В тот год к муромскому князю Ярославу Святославичу прибыли послы от волжских булгар с жалобой на лихих ушкуйников, обосновавшихся в устье Оки и на некоторых волжских островах. Булгарские послы просили Ярослава послать на Волгу ладьи с дружинниками, дабы очистить торговый путь от разбойников.
Князь знал, что большинство ушкуйников, грабивших купцов на Волге, родом из Новгорода Великого. Новгородцы издавна ходили на судах-ушкуях по Волге до самого Хвалынского моря. Ушкуйники были прекрасно организованы и вооружены. Одолеть эту буйную вольницу не просто, поскольку основная масса ушкуйников всегда сможет найти убежище в Новгороде. А те, кому дорога в. Новгород закрыта, смогут укрыться в ростово-суздальских землях, там немало укромных рек и речушек.
Всего этого Ярослав не стал объяснять булгарским послам, сказав лишь, что волжский торговый путь пролегает не по его владениям и он не в ответе за его безопасность.
Но отделаться от послов оказалось не так-то просто. Посольство возглавлял вельможа Килсар, который, судя по всему, у себя на родине был большим человеком. Килсар принялся возражать Ярославу, прекрасно владея русским языком.

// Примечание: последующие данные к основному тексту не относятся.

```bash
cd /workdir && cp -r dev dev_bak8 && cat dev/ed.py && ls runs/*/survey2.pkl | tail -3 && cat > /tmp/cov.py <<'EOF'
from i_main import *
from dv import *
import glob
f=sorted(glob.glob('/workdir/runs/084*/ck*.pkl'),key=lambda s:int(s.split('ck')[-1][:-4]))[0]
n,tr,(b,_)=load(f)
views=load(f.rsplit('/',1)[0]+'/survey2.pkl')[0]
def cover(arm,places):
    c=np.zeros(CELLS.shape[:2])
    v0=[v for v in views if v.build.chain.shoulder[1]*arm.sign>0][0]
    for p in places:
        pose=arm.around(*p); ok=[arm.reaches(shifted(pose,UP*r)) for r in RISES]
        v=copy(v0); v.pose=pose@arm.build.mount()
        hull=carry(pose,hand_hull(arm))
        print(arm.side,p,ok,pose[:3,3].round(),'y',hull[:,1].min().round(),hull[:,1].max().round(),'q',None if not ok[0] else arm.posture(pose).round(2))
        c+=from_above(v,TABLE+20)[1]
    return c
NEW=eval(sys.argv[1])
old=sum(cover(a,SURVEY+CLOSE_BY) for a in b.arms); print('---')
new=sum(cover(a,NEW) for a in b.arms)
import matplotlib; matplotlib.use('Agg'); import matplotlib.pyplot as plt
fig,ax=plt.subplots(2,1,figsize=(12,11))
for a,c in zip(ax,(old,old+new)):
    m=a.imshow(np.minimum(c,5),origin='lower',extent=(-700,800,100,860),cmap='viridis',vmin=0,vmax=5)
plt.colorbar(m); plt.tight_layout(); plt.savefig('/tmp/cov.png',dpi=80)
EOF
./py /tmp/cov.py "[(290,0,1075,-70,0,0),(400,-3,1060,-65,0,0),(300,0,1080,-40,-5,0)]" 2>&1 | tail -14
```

- В Ростово-Суздальской земле, по которой пролегает волжский торговый путь, ныне князя нет. Княжеские посадники в Ростове, Ярославле и Суздале сказали нам, что им по силам обеспечивать безопасность иноземных купцов на волжском пути лишь от Твери до Костромы, - заговорил Килсар, успевший побывать в Ростове и Ярославле. - Волжский торговый путь от Костромы до устья Оки сподручнее охранять муромскому князю, так сказали нам посадники. Потому мы и бьём тебе челом, князь. Ведь от Мурома до устья Оки и впрямь ближе, нежели от Костромы и Ярославля.
- Вы что же хотите, чтобы я все лето держал войско на Волге? - сердито спросил Ярослав. - А коль половцы нагрянут из Степи иль мордва пойдёт в набег на мои земли. Как мне тогда быть?
- А как нам быть, князь? - молвил Килсар в тон Ярославу. - Ты говоришь о возможных напастях, наши же купцы терпят эти напасти уже который год. Русские купцы, торгующие в Булгарии, не жалуются на разбой: мой государь обеспечивает им безопасность на воде и на суше. Почему бы тебе, князь, не взять пример с моего повелителя?
Ярослав подавил раздражённый вздох. Будучи человеком миролюбивым, он не любил воевать и всегда опасался воинственных степных кочевников. Поэтому предпочитал держать свою дружину в Муроме на случай вражеского вторжения. Воевать же с разбойниками он и вовсе считал ниже своего достоинства.